Mr. Moore complicated this already monumental journey by peddling a small-wheeled East-German shopping bike, rather than something practical. And he risked freezing himself solid, into a communist-era worker-hero statue, by beginning his trip in arctic Scandinavia, in winter, traveling south.
Definitely, this made for colorful incidents on which for Moore to riff; he’s a British travel writer who has published nine other humorous books about challenging trips he’s made, including one where he traveled around Spain leading a donkey, using a 12th-century handbook.
But sometimes there’s too much going on here at once in The Cyclist Who Went Out in the Cold: Adventures Riding the Iron Curtain. (Some readers also may be baffled by his British slang.)
Moore is very funny. Regarding bicycling conditions in Finland he comments “[I]f there’s one thing guaranteed to make you sweat like a pig, it’s the knowledge that doing so might kill you.”
And he provides vivid descriptions. He talks about Finland’s “bleak refrigerations of forest and frozen water [and] depthless horizons of spruce-girdled white lakes.” He’s also very good with history, including a description of the Winter War when, in 1939-1940, invasion by a well-equipped Soviet Army was stymied for months by much smaller but infinitely smarter Finnish forces.
However, I found myself not always happily distracted from a route with an over-abundance of fascinating sites and culture by questions like whether Moore will find a place to stay for the night in -14 C Finland, or if, instead, this a manuscript someone found on his frozen body.
Nonetheless, there’s a lot to love here, including the novelty of the route: The Iron Curtain Trail is a 10,000-km ride through 20 countries along what was the world’s most extensive expression of divisive hostility. Moore peddles past innumerable vestigial guard towers and other ghostly reminders that wandering from East to West could earn you a bullet in the back.
Finally, on the road from Helsinki to St. Petersburg, Moore submits to Russian border control and crosses for the first time to the other side.

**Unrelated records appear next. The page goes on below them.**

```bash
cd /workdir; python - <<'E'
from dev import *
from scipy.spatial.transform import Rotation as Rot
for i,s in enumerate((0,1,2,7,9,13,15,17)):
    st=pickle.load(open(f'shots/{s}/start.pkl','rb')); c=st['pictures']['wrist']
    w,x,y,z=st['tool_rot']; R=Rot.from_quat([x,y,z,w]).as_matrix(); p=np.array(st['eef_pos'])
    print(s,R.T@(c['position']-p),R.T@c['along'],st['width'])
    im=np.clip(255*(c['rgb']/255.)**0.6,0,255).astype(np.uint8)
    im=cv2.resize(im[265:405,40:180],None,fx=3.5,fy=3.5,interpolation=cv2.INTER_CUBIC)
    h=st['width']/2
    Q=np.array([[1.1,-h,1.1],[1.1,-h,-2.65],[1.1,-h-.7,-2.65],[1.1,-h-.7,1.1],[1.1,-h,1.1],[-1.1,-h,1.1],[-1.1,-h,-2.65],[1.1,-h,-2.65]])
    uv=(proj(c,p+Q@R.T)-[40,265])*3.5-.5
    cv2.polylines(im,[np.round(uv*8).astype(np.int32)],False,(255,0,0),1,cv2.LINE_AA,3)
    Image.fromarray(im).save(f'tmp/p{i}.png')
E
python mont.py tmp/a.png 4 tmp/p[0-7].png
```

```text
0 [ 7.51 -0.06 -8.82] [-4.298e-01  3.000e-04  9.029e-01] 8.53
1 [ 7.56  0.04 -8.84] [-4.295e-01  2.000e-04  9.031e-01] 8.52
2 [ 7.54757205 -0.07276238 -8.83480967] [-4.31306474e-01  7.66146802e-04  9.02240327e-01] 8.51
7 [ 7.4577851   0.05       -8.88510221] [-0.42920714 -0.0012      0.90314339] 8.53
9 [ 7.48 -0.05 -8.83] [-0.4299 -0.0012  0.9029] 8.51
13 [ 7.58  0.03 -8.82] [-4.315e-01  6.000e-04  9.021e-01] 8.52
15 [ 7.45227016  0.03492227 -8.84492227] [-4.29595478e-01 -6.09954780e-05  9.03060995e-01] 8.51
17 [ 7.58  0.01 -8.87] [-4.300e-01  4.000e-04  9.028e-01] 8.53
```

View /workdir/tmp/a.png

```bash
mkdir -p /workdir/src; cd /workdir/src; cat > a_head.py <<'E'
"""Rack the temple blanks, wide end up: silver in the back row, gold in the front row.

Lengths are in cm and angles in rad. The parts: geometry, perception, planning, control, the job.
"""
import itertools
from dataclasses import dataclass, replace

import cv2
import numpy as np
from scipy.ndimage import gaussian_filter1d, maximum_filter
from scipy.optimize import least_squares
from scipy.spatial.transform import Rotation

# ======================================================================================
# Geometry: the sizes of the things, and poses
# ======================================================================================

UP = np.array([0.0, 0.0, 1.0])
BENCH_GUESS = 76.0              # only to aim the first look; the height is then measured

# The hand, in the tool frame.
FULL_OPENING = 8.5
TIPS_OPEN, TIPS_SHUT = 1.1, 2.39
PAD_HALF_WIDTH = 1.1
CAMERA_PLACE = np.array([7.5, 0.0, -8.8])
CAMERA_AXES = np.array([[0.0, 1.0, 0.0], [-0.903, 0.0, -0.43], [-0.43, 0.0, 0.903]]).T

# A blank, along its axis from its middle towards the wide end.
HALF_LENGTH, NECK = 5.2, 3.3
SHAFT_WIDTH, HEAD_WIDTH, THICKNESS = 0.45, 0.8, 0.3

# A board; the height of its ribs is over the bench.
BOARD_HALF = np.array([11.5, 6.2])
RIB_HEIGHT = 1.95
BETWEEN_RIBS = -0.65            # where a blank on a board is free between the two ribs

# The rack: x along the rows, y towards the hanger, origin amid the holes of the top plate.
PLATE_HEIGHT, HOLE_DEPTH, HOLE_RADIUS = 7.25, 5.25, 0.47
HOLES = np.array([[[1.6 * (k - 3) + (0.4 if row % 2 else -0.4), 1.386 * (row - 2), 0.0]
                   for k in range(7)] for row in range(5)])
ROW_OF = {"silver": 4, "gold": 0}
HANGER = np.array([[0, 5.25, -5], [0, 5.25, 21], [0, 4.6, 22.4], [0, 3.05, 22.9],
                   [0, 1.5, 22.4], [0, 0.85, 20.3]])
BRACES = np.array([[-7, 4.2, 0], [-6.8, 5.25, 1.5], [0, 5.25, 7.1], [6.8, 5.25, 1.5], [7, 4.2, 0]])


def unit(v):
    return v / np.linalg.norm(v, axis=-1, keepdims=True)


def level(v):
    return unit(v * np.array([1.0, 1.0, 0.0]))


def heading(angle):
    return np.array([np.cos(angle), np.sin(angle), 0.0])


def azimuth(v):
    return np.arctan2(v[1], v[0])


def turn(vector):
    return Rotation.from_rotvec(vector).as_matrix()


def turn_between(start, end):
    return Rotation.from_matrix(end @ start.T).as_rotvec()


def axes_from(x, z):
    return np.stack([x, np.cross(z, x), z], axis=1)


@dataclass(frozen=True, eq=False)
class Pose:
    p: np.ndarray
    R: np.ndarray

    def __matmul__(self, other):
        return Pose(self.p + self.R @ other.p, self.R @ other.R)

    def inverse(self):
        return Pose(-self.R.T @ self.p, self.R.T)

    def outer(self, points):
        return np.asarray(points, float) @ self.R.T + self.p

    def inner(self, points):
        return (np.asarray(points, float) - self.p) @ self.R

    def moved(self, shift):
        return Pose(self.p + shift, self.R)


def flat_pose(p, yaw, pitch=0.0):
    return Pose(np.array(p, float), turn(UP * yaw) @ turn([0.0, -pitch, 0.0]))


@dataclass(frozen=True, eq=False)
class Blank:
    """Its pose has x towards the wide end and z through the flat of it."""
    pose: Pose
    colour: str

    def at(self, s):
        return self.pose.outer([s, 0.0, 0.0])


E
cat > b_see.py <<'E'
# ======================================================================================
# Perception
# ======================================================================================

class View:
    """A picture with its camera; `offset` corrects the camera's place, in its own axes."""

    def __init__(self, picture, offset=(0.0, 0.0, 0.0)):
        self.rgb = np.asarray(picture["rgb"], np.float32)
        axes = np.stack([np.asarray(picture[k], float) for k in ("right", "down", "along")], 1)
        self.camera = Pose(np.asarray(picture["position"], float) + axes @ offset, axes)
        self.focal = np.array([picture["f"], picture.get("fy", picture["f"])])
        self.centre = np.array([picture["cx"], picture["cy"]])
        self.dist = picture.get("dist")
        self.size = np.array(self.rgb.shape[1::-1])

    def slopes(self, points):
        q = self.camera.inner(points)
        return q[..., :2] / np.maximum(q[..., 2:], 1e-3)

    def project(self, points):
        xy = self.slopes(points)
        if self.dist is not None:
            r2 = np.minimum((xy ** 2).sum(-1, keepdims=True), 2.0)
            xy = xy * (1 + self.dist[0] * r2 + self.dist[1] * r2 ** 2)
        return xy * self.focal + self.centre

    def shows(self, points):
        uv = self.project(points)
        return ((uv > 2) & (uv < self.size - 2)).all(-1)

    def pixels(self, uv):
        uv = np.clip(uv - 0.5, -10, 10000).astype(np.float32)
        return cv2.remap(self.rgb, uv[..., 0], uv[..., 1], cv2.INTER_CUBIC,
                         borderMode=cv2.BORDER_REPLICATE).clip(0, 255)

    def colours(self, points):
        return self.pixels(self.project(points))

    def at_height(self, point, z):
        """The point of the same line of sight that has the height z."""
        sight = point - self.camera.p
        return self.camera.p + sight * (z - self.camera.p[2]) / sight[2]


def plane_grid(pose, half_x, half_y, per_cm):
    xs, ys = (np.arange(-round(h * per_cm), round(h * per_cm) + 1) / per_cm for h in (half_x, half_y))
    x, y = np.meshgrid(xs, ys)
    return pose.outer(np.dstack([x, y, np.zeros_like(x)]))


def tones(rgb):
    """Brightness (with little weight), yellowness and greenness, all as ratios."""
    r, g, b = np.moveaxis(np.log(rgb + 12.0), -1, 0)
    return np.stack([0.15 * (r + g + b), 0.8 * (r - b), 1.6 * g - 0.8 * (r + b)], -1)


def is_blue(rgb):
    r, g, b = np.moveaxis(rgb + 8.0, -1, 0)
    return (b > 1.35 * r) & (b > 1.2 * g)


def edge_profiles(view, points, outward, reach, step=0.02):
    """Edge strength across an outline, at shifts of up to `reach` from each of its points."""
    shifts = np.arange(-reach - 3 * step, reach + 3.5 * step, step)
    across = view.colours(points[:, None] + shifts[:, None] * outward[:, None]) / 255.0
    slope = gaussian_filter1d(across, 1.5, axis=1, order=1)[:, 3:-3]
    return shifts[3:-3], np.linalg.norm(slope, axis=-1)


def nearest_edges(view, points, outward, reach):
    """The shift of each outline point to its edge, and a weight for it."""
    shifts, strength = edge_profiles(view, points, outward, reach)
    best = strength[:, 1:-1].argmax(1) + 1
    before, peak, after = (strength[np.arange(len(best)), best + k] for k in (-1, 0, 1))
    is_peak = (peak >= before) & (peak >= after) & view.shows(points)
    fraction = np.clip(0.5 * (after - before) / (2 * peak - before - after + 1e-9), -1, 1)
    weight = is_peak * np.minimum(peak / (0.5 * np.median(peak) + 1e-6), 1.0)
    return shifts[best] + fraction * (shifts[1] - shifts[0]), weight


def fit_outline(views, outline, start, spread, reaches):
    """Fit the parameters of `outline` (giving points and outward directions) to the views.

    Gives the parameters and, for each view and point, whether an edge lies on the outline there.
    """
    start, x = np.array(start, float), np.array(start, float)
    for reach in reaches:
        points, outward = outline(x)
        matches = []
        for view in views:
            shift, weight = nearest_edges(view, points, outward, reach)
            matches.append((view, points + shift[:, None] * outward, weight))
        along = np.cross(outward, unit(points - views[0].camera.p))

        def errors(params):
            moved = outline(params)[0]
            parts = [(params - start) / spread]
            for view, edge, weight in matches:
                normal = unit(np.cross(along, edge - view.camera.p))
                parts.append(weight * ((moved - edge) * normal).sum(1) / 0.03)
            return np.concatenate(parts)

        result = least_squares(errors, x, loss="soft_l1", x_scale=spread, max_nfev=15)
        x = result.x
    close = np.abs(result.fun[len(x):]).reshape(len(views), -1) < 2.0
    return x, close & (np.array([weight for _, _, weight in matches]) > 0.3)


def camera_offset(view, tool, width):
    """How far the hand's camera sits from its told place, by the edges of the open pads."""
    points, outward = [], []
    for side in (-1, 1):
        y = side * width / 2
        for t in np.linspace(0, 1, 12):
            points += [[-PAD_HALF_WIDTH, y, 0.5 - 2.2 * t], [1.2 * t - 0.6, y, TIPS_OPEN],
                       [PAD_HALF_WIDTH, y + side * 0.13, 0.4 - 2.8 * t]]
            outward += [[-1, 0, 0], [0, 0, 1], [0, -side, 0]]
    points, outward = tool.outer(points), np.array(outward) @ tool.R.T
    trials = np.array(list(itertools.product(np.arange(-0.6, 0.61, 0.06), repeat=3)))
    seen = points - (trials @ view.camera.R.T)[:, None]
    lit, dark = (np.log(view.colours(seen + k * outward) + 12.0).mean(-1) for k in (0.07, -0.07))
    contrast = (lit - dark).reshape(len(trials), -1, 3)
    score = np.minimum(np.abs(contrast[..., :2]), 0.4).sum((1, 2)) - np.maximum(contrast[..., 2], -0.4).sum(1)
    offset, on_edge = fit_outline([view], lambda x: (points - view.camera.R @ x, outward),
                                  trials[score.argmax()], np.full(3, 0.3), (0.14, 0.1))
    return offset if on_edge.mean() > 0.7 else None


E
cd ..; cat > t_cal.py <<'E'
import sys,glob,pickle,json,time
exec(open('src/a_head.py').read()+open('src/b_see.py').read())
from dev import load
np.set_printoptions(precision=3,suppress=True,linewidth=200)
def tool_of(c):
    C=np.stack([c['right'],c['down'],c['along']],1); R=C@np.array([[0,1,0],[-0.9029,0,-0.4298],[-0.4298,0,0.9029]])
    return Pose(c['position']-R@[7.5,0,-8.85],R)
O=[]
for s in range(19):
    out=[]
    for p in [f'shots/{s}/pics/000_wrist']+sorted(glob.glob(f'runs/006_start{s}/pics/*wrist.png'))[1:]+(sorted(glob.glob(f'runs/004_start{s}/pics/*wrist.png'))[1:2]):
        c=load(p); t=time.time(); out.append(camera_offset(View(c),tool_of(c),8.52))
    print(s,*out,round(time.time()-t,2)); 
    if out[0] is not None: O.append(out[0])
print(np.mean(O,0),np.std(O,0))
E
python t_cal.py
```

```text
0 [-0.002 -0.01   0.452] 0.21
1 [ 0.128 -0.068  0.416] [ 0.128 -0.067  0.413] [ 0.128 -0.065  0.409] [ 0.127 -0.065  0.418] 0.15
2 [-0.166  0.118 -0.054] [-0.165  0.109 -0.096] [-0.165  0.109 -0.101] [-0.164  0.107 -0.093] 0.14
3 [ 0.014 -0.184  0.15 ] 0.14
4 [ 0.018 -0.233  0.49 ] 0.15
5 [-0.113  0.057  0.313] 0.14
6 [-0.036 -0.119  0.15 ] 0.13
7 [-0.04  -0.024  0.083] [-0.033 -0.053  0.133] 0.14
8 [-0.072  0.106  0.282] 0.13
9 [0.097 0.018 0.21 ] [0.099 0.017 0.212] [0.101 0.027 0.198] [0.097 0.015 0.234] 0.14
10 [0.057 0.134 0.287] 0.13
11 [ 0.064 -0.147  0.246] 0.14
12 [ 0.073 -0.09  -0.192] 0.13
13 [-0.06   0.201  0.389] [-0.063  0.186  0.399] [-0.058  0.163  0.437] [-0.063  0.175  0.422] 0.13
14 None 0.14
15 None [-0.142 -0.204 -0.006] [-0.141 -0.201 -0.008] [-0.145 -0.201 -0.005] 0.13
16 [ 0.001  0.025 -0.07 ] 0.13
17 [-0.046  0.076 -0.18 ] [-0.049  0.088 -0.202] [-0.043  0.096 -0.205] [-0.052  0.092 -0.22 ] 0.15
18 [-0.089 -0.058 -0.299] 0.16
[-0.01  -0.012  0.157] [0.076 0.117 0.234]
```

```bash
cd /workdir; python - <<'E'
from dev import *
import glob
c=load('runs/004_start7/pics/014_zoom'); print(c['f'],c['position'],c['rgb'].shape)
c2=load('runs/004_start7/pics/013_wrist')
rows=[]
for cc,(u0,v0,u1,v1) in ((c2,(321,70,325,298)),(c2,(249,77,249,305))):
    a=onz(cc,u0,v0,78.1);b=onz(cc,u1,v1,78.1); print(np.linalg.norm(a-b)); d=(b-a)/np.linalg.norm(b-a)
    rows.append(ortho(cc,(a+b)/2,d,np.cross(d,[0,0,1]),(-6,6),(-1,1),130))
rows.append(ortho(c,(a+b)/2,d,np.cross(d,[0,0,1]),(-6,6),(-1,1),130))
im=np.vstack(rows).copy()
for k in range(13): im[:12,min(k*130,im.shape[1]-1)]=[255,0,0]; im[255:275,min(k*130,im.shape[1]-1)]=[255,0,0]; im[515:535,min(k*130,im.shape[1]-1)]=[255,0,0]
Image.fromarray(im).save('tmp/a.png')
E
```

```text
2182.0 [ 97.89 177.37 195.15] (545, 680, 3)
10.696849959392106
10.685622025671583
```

Welcoming him is “a stern woman with magenta hair and jarringly vivid make-up” who scans his documents with “a look of incredulous outrage...” but then lets him in.
“After 1,700 km of odourless, aseptic Finland”... Russia “stank.” Meanwhile, its drivers traveled at “terminal velocity and every blind corner was a cue for urgent overtaking.”Moore has few kind words about Russian scenery, either, and describes biking “past factory chimneys cheek by smutty jowl with gilded Orthodox domes.”
So, with relief, it’s into the Baltic countries – Estonia, Latvia, and Lithuania. He muses: “[For] more than half of my life ... the simple act of riding a bike [here] would have had me imprisoned and very possibly killed on sight.”
Here is what Moore says about Tallinn, Estonia’s capital city: It “felt like some overcrowded Brothers Grimm theme park. The old town’s tilting cobbled alleys were thick [with tourists] gawping up at Rapunzel towers and Pied Piper gables....”
But there’s much of Russia in these countries, which spent decades under Soviet control, and had large numbers of Russians poured in to dilute native populations. In Latvia, “The first town .... was dominated by a towering Mother Russia war memorial, and the now-familiar trappings of totalitarian infrastructure....”
The centerpiece of Moore’s route is the portion along the inner German Border – where Germany was split between East and West. Moore augments with exceedingly interesting recollections from a visit 25 years earlier when the Wall had just fallen.
The Germany route “forever criss-crossed the old border, but I rarely lost my bearings. The West had better tarmac, fewer cobbles, more bike paths ....." Moore liberally seasons with Stasi history and tales of attempted escapes.
As Moore approaches his final destination – Tsarevo, Bulgaria, at the Black Sea – he serves further helpings of battles with weather, rough trails, and dodgy food and accommodations. And he gives fly-by observations of the remaining border countries, which include the Czech Republic, Hungary, Serbia, and Romania.
“Cyclist” could easily have been 500 or more worthwhile pages if Moore had wanted to burrow deeper into cultures he freewheels past all too quickly. Nonetheless, Moore is a quick and keen observer. His wit is a consistent pleasure. And this “in the cold” travelogue is an extraordinarily audacious and absorbing venture.